Christian moved his feet slightly.
"Everything in order?" Hardenburg asked in a conversational tone. "You have all the proper papers for your leave?"
"Yes, Sir," said Christian. Now, he thought, this is going to happen. It's going to be canceled. Unbearable.
"You're going to Berlin first, before going home?"
"Yes, Sir."
Hardenburg nodded, without taking his eyes from the map. "Lucky man," he said. "Two weeks among Germans, instead of these swine." He made an abrupt gesture of his head, indicating the spot where the Frenchman had been standing. "I've been trying to get leave for four months. Can't be spared," he said bitterly. "Too important here." He almost laughed. "I wonder if you could do me a favor."
"Of course, Sir," said Christian, and then was angry with himself for the alacrity with which he spoke.

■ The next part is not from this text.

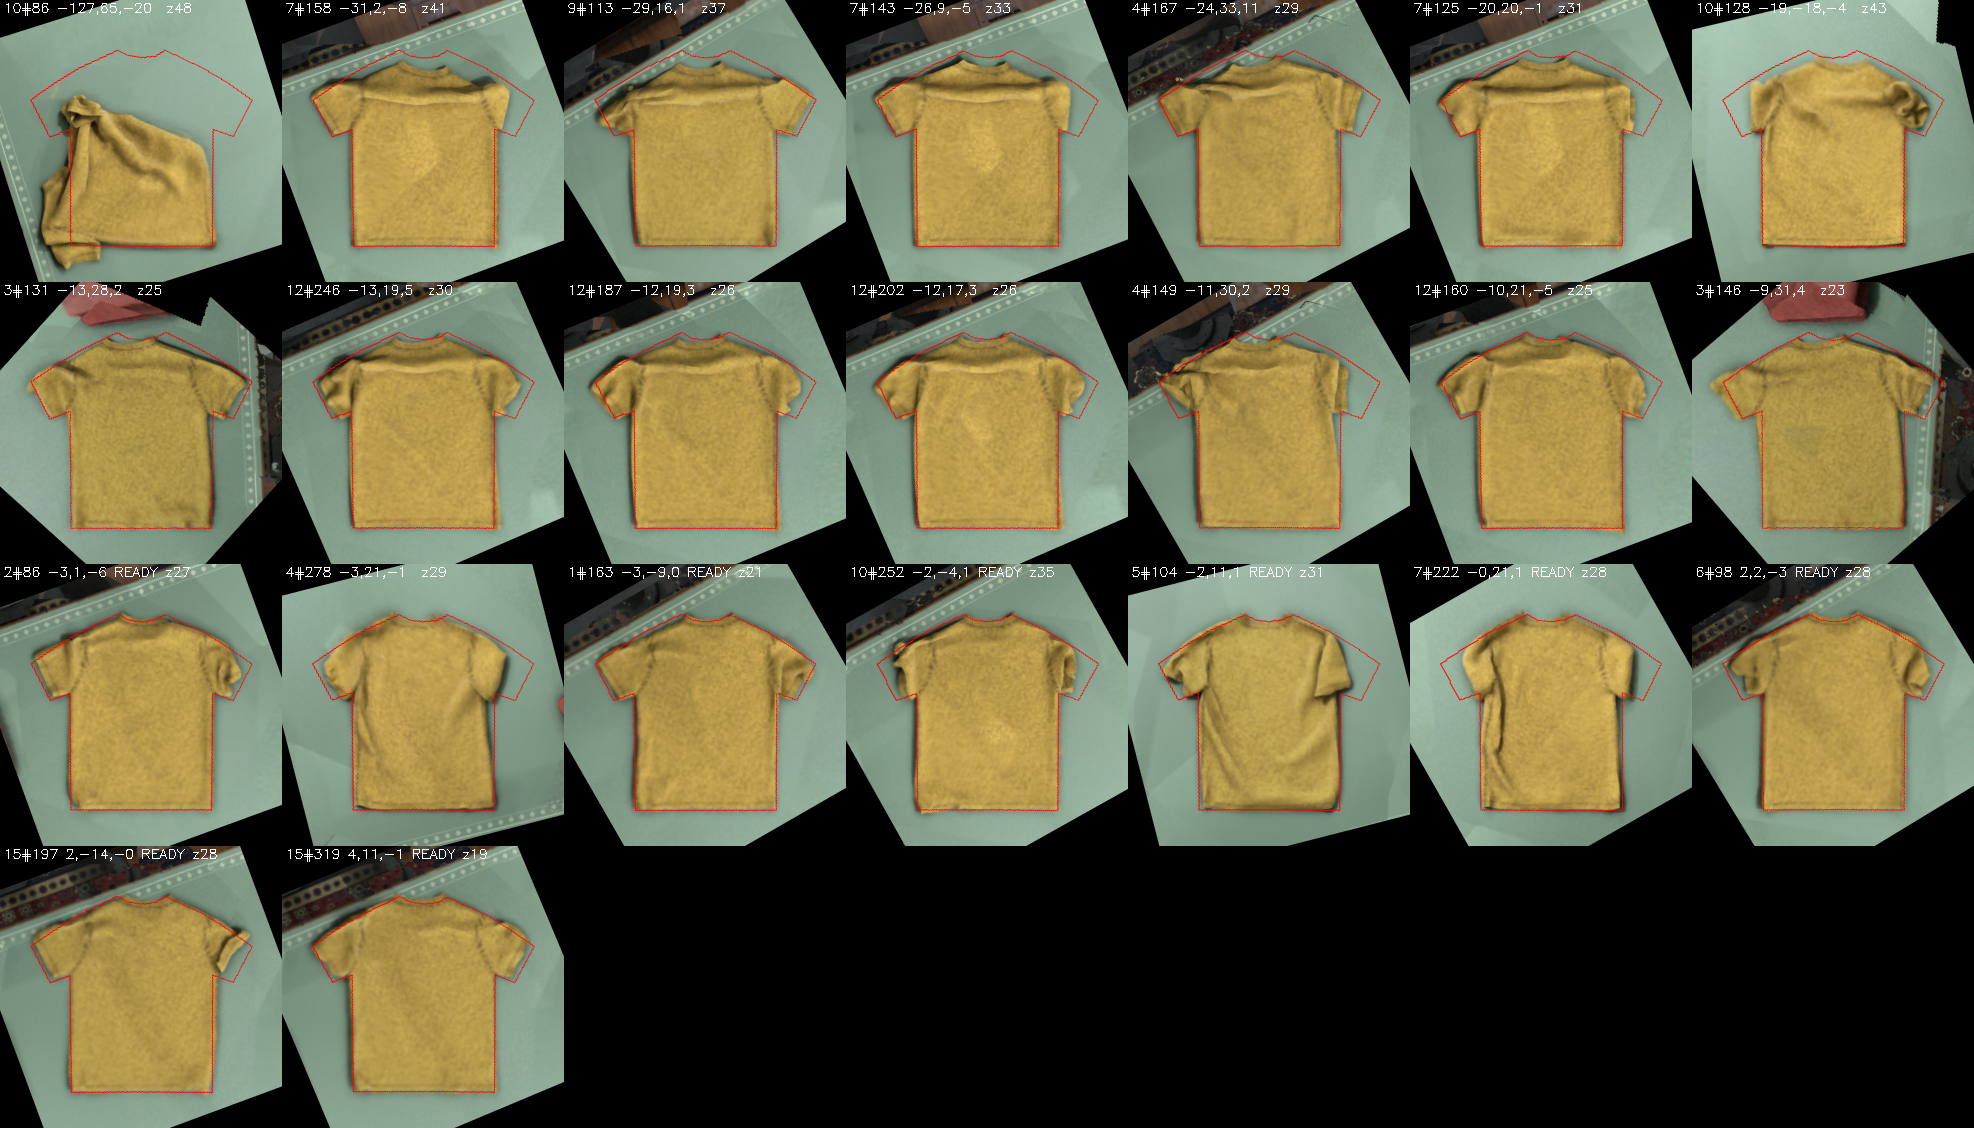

Hardenburg took out a set of keys from his pocket and unlocked one of the desk drawers. He lifted a small, carefully wrapped package out of the drawer and locked it methodically again. "My wife," he said, "lives in Berlin. I've written the address down here." He gave Christian a slip of paper. "I've uh ... secured ... a beautiful piece of lace here." He tapped the package gravely. "Very beautiful. Black. From Brussels. My wife is very fond of lace. I had hoped to be able to give it to her in person, but the prospect of leave ..." He-shrugged. "And the mail system." He shook his head. "They must have every thief in Germany in the post offices. After the war," he said angrily, "there should be a thorough investigation. However ... I was thinking, if it wouldn't be too much trouble, my wife lives quite near the station ..."
"I'd be delighted," Christian said stiffly.
"Thank you." Hardenburg handed Christian the package. "Give her my most tender regards," Hardenburg said. He smiled frostily. "You might even say I think of her constantly."
"Yes, Sir," said Christian.
"Very good. Now, about these three men." He tapped the sheet in front of him. "I know I can depend upon you."
"Yes, Sir."
"I have been instructed that it might be advisable to be a little rough in these matters from now on," Hardenburg said. "As an example to the others. Nothing serious, you understand, but a little shouting, a blow with the back of the hand, a show of guns ..."
"Yes, Sir," said Christian, holding gently onto the package of lace, feeling it soft under the paper.
"That will be all, Sergeant." Hardenburg turned back to the map. "Enjoy yourself in Berlin."
"Thank you, Sir." Christian saluted. "Heil Hitler."
But Hardenburg was already lost among the armor on the rolling plains on the road to Smolensk, and he barely lifted his hand as Christian went out the door, stuffing the lace into his tunic and b.u.t.toning it to make sure the package would not fall out.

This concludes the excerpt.